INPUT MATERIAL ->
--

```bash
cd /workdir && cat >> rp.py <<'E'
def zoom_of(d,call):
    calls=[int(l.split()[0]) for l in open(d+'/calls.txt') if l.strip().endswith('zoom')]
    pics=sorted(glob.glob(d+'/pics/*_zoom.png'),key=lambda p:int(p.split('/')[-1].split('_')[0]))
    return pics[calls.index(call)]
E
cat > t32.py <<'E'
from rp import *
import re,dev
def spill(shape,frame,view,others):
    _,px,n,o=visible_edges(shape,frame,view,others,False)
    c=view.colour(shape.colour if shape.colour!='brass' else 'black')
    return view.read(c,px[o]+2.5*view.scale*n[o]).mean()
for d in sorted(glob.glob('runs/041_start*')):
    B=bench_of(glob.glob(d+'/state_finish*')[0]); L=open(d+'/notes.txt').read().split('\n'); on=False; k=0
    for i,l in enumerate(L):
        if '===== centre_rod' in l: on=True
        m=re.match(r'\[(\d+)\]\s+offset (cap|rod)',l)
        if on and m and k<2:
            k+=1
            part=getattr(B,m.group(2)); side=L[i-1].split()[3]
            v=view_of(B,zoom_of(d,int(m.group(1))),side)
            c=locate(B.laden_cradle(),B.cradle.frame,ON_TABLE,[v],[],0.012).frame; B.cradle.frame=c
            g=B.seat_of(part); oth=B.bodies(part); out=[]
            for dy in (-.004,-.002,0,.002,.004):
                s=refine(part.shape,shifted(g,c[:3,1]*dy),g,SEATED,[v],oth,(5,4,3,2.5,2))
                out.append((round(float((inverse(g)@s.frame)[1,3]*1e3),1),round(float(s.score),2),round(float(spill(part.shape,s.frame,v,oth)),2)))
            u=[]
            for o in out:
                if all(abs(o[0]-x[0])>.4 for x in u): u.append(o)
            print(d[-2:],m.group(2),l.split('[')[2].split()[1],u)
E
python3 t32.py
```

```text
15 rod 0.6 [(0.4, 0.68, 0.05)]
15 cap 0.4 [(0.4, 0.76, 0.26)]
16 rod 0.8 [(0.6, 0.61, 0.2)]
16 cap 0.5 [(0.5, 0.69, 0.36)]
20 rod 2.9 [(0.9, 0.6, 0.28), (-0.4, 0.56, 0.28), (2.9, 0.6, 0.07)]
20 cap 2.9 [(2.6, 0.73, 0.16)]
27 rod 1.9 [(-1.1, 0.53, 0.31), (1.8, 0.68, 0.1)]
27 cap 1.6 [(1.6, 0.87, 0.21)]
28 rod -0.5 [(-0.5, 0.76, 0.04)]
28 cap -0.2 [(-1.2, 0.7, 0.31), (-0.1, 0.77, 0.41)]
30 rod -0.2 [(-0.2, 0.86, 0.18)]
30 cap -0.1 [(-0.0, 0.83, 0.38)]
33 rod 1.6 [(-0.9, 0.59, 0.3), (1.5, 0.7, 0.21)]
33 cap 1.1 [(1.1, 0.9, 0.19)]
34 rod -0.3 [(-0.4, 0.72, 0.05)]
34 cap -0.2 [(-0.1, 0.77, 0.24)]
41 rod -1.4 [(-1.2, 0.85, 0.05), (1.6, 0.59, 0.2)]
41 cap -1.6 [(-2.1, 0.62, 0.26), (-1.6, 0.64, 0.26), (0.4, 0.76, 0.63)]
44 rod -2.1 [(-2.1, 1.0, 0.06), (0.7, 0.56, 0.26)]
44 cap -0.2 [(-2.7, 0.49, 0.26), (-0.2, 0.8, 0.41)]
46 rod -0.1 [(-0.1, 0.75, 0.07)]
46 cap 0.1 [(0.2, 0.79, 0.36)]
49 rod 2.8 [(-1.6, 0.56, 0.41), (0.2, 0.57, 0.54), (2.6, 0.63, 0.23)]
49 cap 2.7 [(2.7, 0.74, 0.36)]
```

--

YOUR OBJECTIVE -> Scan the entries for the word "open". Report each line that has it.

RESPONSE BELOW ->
    calls=[int(l.split()[0]) for l in open(d+'/calls.txt') if l.strip().endswith('zoom')]
    B=bench_of(glob.glob(d+'/state_finish*')[0]); L=open(d+'/notes.txt').read().split('\n'); on=False; k=0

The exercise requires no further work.